From the Worldwide Faith News archives www.wfn.org
Churches Told to Put Aside Differences on Sexuality to Fight AIDS
From
PCUSA.NEWS@ecunet.org
Date
28 Sep 1996 11:52:05
26-September-1996
96362 Churches Told to Put Aside Differences
on Sexuality to Fight AIDS
by Stephen Brown
Ecumenical News International
GENEVA--Churches worldwide have been challenged to put aside their
theological and ethical differences about sexuality and become "actively
involved in the global struggle against AIDS."
The response of the churches -- "by and large" -- to the impact of
HIV/AIDS "has been inadequate and has, in some cases, made the problem
worse," according to a major report, two and a half years in the making,
drawn up for the World Council of Churches.
Many churches have shown "courage and commitment" in their work with
people living with HIV/AIDS, but others "have helped to discriminate
against persons affected by HIV/AIDS, thus adding to their suffering,"
according to the report.
Christoph Benn, moderator of the WCC consultative group that drew up
the report, told a meeting in Geneva of the WCC's Central Committee Sept.
14 that the world was waiting "for encouraging words from the churches."
The World Council of Churches has 330 member churches around the world
from the main non-Catholic traditions, with widely differing views on
sexual ethics.
After a meeting in January 1994 of the WCC's Central Committee, which
accepted that WCC member churches had "difficult ethical dilemmas" in
responding to HIV/AIDS, a study was commissioned on the theological and
ethical dimensions of HIV/AIDS and "how the pandemic affects the human
community, particularly in the area of sexuality."

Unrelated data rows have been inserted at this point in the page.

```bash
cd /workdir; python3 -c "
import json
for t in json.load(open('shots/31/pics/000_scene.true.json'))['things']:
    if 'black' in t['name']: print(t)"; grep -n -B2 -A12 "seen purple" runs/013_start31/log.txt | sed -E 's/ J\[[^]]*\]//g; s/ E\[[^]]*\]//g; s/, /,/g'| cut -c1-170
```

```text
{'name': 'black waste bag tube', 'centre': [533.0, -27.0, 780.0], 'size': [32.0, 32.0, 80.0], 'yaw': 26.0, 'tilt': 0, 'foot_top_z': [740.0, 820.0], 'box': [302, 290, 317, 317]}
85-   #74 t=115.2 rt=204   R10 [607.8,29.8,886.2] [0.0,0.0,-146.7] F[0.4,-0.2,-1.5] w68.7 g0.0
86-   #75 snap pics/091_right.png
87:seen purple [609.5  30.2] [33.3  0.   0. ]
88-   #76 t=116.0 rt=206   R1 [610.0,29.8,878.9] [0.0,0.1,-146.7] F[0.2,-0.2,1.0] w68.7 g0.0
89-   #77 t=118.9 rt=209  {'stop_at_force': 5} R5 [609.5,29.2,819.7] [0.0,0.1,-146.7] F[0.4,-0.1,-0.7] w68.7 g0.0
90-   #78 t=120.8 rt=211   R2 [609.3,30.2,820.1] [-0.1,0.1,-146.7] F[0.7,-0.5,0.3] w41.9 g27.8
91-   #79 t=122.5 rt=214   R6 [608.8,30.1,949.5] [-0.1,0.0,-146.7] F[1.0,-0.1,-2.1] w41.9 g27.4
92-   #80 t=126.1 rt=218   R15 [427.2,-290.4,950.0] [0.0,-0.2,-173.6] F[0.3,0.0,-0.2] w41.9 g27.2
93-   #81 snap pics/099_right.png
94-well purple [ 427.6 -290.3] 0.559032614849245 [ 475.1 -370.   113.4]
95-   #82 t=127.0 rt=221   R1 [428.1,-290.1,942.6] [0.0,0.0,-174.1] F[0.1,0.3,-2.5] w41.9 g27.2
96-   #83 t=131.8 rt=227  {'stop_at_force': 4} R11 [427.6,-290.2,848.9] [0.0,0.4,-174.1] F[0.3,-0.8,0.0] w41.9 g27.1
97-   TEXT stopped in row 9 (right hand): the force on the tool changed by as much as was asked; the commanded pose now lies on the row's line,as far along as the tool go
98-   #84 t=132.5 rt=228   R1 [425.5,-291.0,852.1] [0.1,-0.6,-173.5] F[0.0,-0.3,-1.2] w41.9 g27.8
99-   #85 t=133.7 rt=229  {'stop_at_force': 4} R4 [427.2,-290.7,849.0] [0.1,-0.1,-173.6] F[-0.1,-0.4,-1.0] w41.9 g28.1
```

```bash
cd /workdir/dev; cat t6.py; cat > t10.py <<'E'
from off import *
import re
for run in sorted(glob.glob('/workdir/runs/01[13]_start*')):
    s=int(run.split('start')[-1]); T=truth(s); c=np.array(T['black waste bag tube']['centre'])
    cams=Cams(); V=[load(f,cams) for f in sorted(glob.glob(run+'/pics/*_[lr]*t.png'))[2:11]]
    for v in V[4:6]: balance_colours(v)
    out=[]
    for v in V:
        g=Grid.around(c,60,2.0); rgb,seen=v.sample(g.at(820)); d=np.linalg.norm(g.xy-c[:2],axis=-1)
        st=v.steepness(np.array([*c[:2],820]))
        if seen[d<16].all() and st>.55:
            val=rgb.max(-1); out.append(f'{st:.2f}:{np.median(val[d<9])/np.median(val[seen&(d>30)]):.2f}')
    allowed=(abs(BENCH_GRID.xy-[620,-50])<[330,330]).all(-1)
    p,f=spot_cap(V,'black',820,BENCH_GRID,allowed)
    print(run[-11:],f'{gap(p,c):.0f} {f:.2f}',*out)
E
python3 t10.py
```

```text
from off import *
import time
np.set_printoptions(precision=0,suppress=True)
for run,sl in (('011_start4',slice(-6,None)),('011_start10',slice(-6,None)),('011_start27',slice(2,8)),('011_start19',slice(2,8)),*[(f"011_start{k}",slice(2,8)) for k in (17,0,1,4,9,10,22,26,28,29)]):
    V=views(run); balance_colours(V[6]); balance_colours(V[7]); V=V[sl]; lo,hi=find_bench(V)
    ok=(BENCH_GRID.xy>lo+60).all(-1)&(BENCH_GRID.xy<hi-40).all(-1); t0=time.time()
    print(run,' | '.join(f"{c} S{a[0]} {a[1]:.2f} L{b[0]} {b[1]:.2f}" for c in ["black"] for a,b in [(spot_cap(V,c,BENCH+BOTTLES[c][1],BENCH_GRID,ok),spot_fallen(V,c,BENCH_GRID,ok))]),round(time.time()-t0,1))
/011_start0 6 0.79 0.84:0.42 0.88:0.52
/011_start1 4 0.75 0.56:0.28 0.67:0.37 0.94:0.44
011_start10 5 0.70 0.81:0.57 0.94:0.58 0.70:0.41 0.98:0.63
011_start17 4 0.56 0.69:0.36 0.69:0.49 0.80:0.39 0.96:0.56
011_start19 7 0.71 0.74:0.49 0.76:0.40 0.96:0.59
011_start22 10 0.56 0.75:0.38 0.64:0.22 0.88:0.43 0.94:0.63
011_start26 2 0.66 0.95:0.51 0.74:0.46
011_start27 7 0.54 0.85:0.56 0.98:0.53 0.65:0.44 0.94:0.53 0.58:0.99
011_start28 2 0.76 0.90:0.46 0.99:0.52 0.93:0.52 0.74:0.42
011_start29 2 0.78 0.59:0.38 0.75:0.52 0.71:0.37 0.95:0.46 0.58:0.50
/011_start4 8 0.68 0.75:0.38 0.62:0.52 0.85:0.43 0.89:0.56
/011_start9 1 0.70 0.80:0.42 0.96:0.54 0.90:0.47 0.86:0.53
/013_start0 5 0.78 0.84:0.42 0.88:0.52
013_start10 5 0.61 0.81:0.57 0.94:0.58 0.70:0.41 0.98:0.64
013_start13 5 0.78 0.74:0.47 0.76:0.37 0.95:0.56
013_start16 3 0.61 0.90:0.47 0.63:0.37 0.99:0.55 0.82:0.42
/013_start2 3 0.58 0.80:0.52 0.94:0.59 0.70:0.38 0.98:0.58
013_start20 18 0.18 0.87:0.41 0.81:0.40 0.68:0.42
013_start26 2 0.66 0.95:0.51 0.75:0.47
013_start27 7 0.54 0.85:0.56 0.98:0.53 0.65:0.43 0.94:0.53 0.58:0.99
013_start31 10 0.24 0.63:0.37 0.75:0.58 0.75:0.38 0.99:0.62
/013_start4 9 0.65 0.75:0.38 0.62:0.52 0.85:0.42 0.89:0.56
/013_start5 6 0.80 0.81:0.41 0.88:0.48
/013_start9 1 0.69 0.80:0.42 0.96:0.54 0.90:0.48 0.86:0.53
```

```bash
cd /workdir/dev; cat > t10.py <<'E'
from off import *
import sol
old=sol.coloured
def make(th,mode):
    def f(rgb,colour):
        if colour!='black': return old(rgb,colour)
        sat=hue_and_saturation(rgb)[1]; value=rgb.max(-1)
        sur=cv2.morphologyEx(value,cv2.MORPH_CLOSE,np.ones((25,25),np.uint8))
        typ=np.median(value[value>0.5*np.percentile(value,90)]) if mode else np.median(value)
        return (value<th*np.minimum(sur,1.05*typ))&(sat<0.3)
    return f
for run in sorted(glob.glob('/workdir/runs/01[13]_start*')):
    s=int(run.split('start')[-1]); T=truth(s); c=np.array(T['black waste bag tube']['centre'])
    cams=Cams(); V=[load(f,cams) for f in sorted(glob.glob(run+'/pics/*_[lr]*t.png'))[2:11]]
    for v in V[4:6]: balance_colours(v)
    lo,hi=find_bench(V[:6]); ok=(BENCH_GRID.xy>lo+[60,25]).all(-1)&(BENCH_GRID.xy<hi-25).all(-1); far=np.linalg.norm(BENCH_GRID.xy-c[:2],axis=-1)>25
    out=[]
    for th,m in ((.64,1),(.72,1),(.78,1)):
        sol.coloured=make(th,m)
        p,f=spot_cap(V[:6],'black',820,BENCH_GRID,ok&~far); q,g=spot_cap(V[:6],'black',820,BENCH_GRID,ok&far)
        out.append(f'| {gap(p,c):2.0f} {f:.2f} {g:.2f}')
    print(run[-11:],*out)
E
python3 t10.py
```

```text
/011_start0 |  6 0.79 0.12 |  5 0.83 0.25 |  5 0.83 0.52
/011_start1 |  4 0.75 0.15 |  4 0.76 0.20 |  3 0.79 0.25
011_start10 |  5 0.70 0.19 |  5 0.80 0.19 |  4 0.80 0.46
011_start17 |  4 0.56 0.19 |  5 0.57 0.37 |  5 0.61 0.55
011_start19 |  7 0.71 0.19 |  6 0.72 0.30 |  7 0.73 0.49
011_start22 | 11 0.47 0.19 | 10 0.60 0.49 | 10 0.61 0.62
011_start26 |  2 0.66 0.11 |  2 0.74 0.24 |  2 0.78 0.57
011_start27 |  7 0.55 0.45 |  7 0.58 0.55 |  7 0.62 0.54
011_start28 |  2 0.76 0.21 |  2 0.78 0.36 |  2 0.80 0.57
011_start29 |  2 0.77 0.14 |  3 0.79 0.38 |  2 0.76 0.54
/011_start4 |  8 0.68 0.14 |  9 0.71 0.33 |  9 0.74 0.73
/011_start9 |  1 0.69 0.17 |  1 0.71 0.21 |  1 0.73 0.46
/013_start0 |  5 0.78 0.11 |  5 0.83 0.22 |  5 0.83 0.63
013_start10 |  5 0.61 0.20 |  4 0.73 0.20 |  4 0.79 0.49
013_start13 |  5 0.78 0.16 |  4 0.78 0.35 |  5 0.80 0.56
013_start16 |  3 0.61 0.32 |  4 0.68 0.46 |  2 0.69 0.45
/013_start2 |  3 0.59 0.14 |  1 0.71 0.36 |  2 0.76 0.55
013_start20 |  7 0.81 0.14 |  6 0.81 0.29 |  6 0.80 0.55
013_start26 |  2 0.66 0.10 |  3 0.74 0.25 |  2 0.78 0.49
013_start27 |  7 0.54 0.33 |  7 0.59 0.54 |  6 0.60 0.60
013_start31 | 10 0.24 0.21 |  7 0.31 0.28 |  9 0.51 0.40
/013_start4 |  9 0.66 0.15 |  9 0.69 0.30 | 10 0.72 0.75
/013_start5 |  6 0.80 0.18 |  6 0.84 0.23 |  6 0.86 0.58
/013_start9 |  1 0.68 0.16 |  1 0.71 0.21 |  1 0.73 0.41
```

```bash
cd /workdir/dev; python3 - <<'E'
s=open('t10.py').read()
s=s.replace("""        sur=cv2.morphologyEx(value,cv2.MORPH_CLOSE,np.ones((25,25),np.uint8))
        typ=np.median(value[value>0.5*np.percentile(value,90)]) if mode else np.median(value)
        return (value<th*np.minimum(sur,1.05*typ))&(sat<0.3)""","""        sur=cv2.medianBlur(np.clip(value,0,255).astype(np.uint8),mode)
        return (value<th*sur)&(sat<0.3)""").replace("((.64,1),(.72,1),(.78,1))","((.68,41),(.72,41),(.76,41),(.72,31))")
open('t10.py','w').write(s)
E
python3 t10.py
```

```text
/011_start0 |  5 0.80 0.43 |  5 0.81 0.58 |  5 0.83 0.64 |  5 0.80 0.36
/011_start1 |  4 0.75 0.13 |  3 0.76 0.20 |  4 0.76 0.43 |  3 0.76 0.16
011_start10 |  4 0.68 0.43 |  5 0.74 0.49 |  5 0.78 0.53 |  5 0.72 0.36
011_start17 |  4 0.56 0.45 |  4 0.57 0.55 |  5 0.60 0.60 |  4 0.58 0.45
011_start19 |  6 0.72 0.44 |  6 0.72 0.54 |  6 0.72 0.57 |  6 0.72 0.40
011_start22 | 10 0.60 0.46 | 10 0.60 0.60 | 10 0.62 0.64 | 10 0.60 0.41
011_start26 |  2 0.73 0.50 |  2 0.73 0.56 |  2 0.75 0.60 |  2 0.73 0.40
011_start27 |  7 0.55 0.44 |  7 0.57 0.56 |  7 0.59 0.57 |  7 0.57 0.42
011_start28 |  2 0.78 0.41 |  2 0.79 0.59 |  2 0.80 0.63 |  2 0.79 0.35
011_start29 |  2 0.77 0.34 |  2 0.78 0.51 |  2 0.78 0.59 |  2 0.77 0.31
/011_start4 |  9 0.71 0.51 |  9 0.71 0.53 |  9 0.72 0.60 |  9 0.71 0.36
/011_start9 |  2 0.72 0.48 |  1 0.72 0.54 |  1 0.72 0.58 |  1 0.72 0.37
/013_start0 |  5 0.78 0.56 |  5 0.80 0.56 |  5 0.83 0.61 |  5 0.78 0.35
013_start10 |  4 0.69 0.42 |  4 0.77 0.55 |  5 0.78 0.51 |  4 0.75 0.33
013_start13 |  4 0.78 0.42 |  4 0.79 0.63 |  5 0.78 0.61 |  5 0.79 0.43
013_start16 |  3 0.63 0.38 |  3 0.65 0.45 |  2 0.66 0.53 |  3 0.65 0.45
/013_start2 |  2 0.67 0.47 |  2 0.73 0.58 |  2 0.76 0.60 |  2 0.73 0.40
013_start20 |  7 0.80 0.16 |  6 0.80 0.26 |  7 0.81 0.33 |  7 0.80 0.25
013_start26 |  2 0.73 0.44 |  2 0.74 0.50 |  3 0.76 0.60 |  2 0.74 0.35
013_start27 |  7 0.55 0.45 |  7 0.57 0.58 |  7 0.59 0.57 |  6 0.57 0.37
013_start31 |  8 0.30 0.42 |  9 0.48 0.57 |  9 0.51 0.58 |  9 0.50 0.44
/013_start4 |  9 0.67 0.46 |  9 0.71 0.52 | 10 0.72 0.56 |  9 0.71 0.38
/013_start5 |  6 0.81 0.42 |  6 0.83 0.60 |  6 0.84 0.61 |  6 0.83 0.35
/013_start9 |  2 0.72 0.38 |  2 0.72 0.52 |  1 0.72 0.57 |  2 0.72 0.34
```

Benn, a German Lutheran theologian and medical doctor, said that while
many churches and Christians had made a positive contribution in the
pastoral care of those living with HIV/AIDS, others had contributed to a
climate of "discrimination, misinformation and fear."
But the report was challenged by a prominent Russian Orthodox leader
-- Metropolitan Kirill of Smolensk -- who said that it seemed to "avoid the
question of personal ethics and personal sinfulness."
Metropolitan Kirill said that the report seemed to find the reason for
"sexual wickedness" only in social conditions. He then spoke of God having
"punished human beings."
The WCC Central Committee voted Sept. 20 to "receive" the report --
and to make it available to its member churches -- and to "adopt" a shorter
statement, including a series of recommendations based on the report's
conclusions.
According to the report, the fact that homosexual men in
industrialized countries were among the first to be affected by HIV/AIDS,
followed by intravenous drug users, had led to prejudices that "are still
alive today, despite the fact that more and more groups are being
affected," including women, children, heterosexuals and those who have not
been sexually active.
"Sadly," the report says, "many Christians and some churches shared in
the promotion of negative, judgemental and condemnatory attitudes."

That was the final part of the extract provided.